Arthur AIGLON
Product Owner

Le mythe des risques liés au Cloud

Les applications métiers hébergées sur le cloud se développent et ont aujourd’hui pour but de remplacer toutes les applications hébergées via intranet dans un futur proche. Si cette technologie est confortablement installée en Amérique du Nord, elle a un peu plus de mal à trouver sa place en Europe.

En effet, les entreprises européennes sont encore aujourd’hui réticentes à confier l’hébergement de leurs outils à une entreprise tierce. Ce qui est intéressant, c’est de cerner les réticences qu’ont ces entreprises vis-à-vis de cette technologie, afin de vérifier leur fondement et de les comparer avec l’approche américaine.

I – La peur du « Patriot Act »

La crainte la plus répandue est celle de voir ses données exploitées par le prestataire ou une autorité supérieure. Beaucoup d’hébergeurs dépendent effectivement de la juridiction américaine. De ce fait, ils sont soumis au Patriot Act voté en septembre 2001, allouant l’accès aux autorités américaines à certaines données du cloud. Quelles sont alors les données accessibles par ces autorités tant redoutées ? Il s’agit des données hébergées par des entreprises américaines localisées sur le territoire américain ou non, ainsi que les données hébergées par des entreprises étrangères, sur le territoire américain. Le partenaire hébergeur de DIMO Maint, NC2, est une entreprise française hébergeant les données sur le territoire français. Elle n’est donc soumise en aucun cas au Patriot Act, et ne permet pas l’accès des données aux organisations telles que la NSA.

De plus, il faut se rendre compte que l’accès accordé à ces organisations n’a en aucun cas un but douteux et commercial. Elles ne réquisitionnent pas l’intégralité des données en permanence, mais s’octroient le droit de vérifier celles d’un client en cas de doute. Le cloud ne fait dans ce cas-là aucune différence, car l’hébergement de la solution en intranet ne serait pas un obstacle dans ce type de cas pour une organisation gouvernementale.

 

II – Protection des données contre des utilisations commerciales et sécurisation des données mises en ligne

Une autre crainte fortement présente chez les réfractaires au cloud, est celle de ne pas contrôler la sécurité ni l’utilisation des données qui y sont déposées :

En France, la CNIL, et d’autres organismes semblables dans les autres pays européens ont pour rôle de réguler l’usage fait des données disponibles sur internet.
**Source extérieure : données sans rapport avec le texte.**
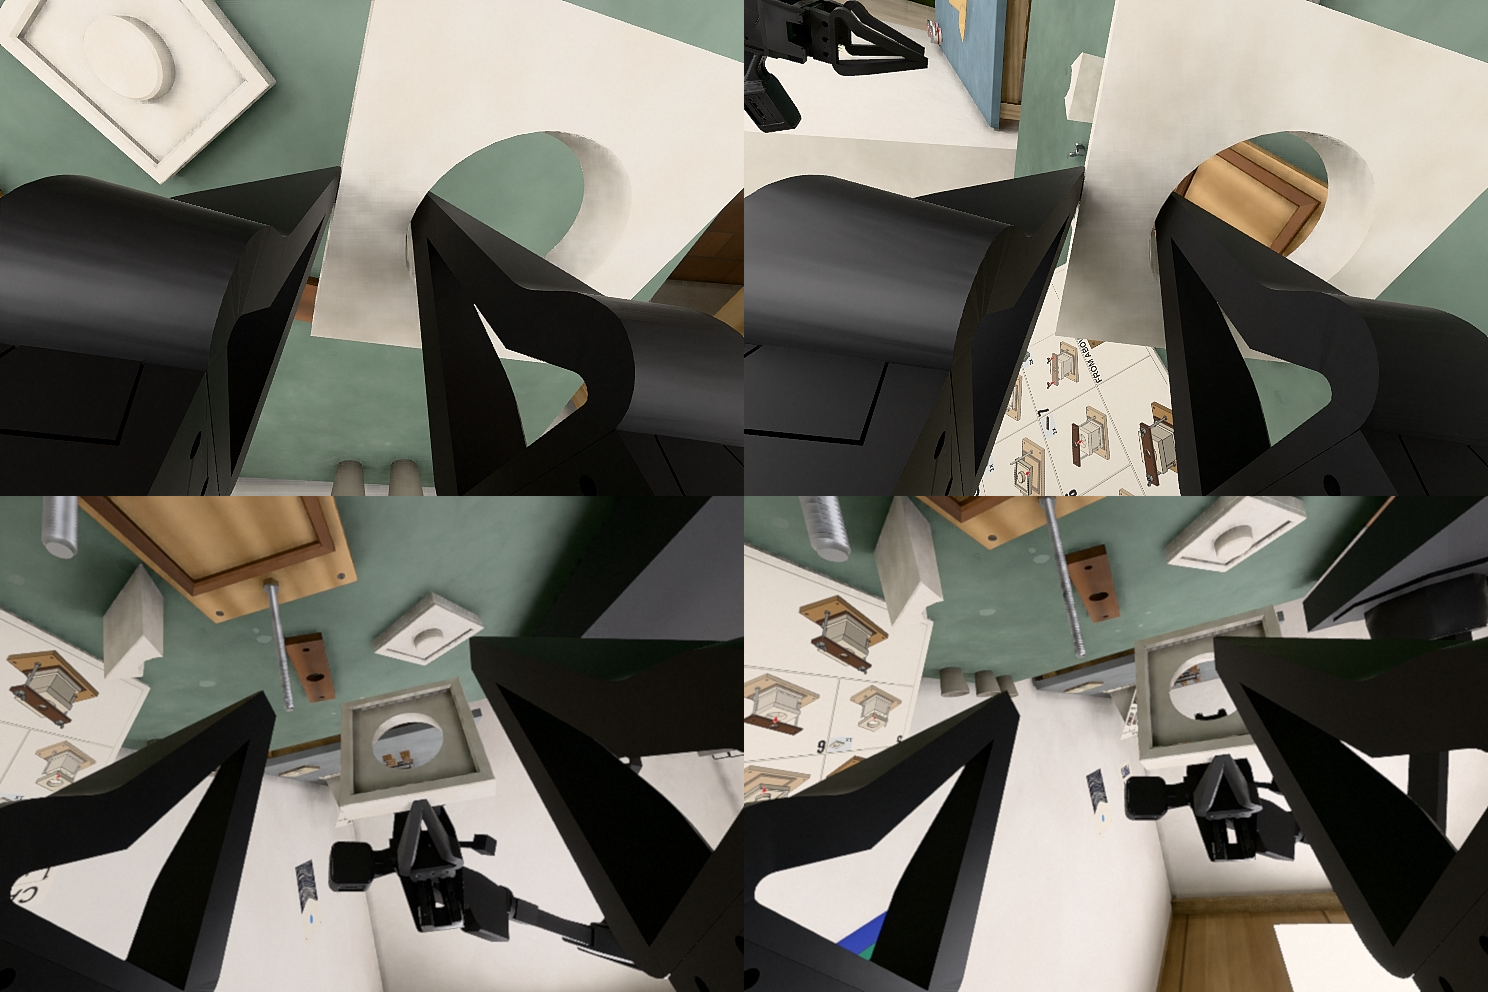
Ainsi, lorsqu’une personne ou une entreprise dépose des données sur un cloud français, ou même européen, il peut à tout moment exercer un droit d’opposition à l’utilisation ou la cession de ses données dans un but de prospection commerciale ou publicitaire. Il n’y a donc pas de réelles inquiétudes à avoir vis-à-vis des prestataires de cloud concernant l’utilisation commerciale des données des clients. En revanche, il est bien plus difficile de protéger des données hébergées sur les réseaux sociaux et professionnels.

Au niveau de la sécurité informatique, on entend encore aujourd’hui beaucoup d’inquiétudes du fait que la sécurité mise en place dans les datacenters ne soit pas assurée par les entreprises elles-mêmes.
En effet, certaines sociétés, soucieuses de leur image, préfèrent être seules responsables de la sécurité de leurs données. L’argument avancé est qu’elles seront ainsi les seules à être blâmées en cas d’un éventuel piratage informatique. Il s’agit là d’un paradoxe, car toute la sécurité qu’une entreprise seule sera capable de mettre en place par rapport à son budget ne pourra jamais égaler la sécurité fournie par un datacenter, dont  le métier premier est bien d’héberger et de protéger les données de ses clients. Ainsi, une attaque qui parviendrait à détourner les informations d’un datacenter ne laisserait aucune chance à un serveur dont la sécurité serait assurée par l’entreprise elle-même. Plus récemment, les attaques mondiales des tristement célèbres ransomware WannaCry et NotPetya, qui ont fait beaucoup de victimes en Europe, n’ont pas eu d’impact chez les hébergeurs. Ces derniers sont bien plus aptes à assurer la sécurité des données que n’importe qui d’autre.

 

III – La licence annuelle ou la licence à vie avec migration payante ?

Enfin, la dernière réticence vis-à-vis du cloud est économique. En effet, les applications fournies en SaaS ne sont plus vendues via des licences perpétuelles, mais via des licences annuelles. Cet abonnement est souvent décrié comme un coût régulier excédant à un moment donné le prix d’une licence perpétuelle. Cependant, les licences en annuité incluent les mises à jour régulières apportées à l’application, sans surplus tarifaire. Un produit comme DIMO Maint MX est mis à jour tous les trois mois, et les clients sont ainsi migrés sans coût supplémentaire. Un rapide calcul peut ainsi démontrer que les licences en annuité sont beaucoup plus rentables que les licences perpétuelles.